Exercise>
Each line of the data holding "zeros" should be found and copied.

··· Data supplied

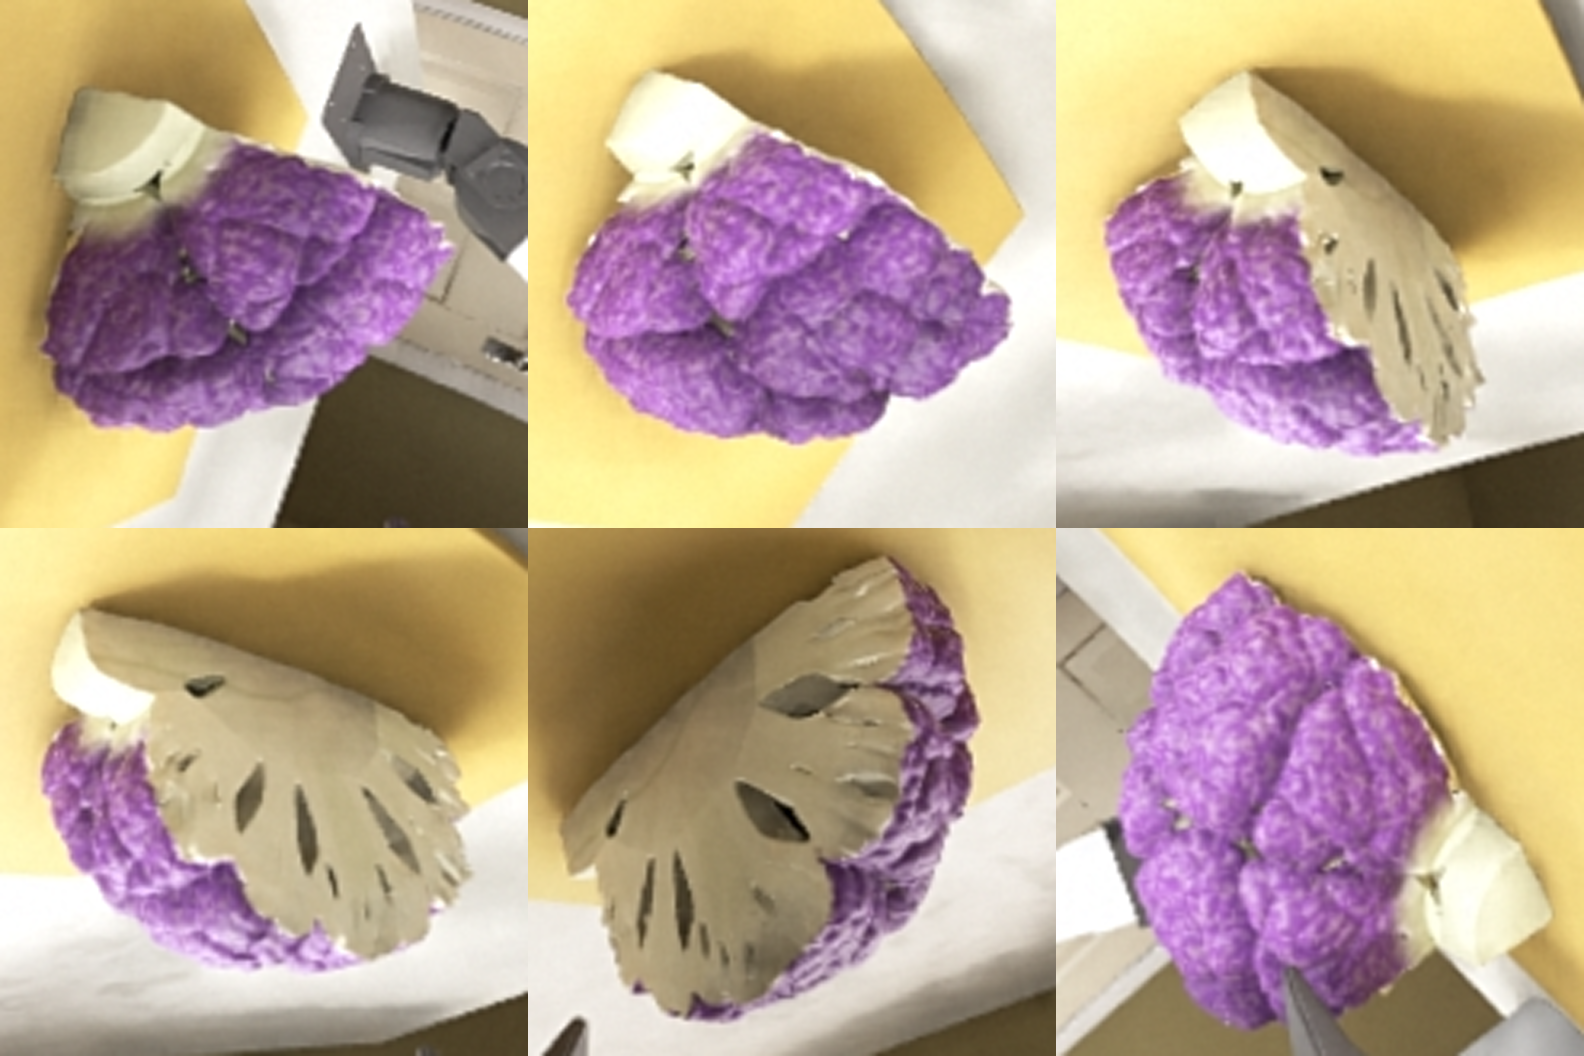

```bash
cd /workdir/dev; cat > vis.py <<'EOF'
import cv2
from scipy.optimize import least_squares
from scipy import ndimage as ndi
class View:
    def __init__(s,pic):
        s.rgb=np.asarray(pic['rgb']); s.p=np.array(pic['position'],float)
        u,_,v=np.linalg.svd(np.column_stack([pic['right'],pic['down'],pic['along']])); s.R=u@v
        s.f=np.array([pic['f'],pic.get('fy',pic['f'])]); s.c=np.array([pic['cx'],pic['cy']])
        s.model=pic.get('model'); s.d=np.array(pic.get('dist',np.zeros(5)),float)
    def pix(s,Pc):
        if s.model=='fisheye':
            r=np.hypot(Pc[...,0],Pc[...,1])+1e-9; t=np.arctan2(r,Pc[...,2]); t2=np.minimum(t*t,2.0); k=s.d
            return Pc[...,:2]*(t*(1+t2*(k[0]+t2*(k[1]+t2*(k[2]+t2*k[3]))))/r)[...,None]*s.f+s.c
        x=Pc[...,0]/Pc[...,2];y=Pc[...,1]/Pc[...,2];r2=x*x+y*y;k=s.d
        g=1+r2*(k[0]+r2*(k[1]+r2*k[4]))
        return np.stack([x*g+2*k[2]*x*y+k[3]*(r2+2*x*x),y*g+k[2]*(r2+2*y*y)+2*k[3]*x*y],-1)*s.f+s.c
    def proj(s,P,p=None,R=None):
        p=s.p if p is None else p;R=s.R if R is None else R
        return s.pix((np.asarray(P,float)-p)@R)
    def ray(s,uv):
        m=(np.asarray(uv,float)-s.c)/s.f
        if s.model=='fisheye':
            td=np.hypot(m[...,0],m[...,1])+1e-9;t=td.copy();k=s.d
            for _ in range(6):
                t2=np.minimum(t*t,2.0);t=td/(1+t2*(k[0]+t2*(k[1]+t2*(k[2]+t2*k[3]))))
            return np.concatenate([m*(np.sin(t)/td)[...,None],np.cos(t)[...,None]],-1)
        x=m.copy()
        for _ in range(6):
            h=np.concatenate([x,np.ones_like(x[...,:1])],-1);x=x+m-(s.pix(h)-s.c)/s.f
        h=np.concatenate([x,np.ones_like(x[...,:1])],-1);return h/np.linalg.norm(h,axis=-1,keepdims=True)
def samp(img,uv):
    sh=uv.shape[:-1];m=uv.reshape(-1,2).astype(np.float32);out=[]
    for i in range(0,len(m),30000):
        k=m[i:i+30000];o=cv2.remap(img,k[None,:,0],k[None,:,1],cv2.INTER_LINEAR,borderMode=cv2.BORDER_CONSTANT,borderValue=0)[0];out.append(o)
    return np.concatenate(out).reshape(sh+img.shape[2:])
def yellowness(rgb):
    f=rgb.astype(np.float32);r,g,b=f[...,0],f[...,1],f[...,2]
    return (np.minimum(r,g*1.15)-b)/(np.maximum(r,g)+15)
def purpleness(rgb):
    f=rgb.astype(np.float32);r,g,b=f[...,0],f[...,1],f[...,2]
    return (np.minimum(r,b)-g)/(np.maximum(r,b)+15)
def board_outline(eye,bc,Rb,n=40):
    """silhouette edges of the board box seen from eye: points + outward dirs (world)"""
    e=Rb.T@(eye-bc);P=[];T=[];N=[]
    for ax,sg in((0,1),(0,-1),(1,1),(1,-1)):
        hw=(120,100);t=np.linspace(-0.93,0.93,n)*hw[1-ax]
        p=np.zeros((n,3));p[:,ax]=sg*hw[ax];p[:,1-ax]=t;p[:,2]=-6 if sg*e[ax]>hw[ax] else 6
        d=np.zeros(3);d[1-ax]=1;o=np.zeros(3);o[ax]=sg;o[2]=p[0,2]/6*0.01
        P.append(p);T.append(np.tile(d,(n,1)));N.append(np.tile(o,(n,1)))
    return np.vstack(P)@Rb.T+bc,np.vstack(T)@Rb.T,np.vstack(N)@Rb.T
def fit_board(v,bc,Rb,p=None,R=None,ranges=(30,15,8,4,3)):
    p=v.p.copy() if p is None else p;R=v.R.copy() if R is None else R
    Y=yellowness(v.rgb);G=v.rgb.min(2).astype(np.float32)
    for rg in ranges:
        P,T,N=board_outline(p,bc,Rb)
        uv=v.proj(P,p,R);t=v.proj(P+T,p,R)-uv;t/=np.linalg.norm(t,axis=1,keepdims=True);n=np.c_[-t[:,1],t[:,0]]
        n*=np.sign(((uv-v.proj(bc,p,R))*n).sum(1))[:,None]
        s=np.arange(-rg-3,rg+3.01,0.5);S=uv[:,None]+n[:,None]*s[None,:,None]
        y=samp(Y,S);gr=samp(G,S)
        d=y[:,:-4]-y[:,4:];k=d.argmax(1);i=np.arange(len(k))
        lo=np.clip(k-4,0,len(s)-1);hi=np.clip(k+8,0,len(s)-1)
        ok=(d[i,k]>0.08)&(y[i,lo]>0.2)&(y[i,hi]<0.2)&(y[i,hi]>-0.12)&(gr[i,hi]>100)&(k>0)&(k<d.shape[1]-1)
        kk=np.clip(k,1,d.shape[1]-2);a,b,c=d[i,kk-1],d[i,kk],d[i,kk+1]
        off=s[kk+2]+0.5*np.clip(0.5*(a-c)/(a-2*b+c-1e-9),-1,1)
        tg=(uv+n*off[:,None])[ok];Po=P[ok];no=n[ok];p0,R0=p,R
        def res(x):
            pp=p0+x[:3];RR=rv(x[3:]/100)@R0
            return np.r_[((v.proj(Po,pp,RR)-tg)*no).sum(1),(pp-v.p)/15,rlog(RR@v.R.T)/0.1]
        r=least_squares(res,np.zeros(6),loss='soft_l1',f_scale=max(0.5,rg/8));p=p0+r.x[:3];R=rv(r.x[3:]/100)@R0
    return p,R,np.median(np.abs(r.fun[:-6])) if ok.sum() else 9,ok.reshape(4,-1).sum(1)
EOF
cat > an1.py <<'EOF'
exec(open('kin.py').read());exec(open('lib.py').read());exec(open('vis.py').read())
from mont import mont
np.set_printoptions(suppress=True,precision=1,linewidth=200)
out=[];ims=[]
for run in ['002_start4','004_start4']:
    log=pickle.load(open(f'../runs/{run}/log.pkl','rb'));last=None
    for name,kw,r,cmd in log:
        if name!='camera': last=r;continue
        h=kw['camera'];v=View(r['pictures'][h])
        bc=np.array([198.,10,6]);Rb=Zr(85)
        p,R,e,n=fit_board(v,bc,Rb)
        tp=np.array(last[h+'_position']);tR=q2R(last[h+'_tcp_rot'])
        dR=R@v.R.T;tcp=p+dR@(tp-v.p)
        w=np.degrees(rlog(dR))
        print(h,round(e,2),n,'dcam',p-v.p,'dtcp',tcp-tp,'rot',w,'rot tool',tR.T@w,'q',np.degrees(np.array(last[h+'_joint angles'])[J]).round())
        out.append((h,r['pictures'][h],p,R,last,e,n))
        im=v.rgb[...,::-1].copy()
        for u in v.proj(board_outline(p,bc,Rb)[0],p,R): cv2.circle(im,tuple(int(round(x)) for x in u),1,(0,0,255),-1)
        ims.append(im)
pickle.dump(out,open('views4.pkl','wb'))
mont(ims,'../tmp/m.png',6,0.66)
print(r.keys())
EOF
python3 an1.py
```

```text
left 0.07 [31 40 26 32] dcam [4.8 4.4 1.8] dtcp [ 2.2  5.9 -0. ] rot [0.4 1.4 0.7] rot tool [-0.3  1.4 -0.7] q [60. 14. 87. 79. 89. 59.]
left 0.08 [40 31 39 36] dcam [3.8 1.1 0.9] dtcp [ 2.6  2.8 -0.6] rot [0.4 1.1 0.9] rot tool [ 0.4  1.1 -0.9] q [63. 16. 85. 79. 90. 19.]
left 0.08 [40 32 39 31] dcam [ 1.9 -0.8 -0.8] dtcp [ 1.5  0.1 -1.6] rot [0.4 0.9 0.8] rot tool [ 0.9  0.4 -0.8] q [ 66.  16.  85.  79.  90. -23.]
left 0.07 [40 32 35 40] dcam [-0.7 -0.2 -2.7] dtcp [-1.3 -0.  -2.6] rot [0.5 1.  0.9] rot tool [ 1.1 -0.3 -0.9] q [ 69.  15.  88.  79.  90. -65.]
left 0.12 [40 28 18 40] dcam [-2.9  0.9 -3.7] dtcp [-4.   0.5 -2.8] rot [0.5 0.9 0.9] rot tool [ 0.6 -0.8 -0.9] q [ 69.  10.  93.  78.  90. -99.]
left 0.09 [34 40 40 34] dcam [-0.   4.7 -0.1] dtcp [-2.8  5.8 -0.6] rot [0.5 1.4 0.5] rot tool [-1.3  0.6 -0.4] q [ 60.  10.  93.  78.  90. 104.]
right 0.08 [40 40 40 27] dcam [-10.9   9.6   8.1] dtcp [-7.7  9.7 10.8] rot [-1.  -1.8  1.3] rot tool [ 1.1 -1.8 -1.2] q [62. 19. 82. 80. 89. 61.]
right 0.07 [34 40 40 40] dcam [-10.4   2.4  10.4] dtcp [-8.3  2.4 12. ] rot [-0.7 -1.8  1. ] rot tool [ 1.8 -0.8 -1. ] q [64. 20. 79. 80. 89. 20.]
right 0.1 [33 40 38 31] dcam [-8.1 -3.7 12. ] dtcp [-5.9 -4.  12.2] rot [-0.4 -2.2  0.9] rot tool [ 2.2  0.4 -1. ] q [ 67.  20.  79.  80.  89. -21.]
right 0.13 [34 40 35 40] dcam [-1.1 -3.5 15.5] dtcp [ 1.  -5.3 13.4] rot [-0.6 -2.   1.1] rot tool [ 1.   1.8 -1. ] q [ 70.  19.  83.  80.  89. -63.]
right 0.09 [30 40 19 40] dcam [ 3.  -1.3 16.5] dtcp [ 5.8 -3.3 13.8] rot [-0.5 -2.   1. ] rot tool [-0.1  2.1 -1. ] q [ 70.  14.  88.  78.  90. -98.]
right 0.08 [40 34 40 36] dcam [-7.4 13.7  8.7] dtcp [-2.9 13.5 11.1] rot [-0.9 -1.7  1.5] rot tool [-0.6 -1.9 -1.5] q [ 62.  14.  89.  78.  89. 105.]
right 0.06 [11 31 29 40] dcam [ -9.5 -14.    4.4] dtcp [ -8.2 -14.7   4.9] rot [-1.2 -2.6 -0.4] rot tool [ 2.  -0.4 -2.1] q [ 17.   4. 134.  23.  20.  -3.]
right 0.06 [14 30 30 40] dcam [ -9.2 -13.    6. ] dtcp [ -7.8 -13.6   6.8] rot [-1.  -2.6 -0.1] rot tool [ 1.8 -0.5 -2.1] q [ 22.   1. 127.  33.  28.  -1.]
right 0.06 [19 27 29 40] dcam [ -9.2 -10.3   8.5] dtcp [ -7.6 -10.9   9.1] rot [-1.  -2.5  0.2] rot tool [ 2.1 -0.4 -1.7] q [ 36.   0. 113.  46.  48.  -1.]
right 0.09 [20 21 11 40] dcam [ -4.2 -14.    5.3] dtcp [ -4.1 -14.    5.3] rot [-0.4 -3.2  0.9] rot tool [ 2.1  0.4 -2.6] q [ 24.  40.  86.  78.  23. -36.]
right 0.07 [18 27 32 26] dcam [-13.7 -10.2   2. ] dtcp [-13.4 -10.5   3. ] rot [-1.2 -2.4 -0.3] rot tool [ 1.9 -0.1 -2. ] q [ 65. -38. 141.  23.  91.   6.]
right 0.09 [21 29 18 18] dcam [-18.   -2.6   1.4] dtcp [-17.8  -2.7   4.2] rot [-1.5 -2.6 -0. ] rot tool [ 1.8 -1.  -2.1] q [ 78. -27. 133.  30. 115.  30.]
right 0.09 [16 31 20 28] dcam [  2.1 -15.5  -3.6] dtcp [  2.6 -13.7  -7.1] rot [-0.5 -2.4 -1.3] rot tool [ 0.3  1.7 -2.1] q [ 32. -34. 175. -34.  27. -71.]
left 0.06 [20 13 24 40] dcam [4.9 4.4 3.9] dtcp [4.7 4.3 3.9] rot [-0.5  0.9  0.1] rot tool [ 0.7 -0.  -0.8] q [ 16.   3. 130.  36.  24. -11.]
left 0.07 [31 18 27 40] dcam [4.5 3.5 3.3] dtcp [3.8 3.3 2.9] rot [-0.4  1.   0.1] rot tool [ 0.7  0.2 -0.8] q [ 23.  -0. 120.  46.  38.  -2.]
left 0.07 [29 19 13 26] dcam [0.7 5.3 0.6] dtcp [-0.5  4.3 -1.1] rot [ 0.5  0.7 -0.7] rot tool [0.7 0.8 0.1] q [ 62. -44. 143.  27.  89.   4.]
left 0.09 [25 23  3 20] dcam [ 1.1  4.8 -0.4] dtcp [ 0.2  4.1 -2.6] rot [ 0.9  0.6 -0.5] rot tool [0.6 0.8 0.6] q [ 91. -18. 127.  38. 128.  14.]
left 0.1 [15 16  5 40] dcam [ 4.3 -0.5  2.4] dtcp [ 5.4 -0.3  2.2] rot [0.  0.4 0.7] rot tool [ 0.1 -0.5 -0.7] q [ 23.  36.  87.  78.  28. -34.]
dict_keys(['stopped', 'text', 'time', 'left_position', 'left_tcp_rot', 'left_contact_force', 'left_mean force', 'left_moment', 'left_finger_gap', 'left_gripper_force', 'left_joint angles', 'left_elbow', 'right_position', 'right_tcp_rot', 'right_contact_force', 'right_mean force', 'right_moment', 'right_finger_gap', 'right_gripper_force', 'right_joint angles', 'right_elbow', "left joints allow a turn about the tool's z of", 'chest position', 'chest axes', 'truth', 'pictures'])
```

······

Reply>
        s.model=pic.get('model'); s.d=np.array(pic.get('dist',np.zeros(5)),float)
        p=np.zeros((n,3));p[:,ax]=sg*hw[ax];p[:,1-ax]=t;p[:,2]=-6 if sg*e[ax]>hw[ax] else 6
        d=np.zeros(3);d[1-ax]=1;o=np.zeros(3);o[ax]=sg;o[2]=p[0,2]/6*0.01
        r=least_squares(res,np.zeros(6),loss='soft_l1',f_scale=max(0.5,rg/8));p=p0+r.x[:3];R=rv(r.x[3:]/100)@R0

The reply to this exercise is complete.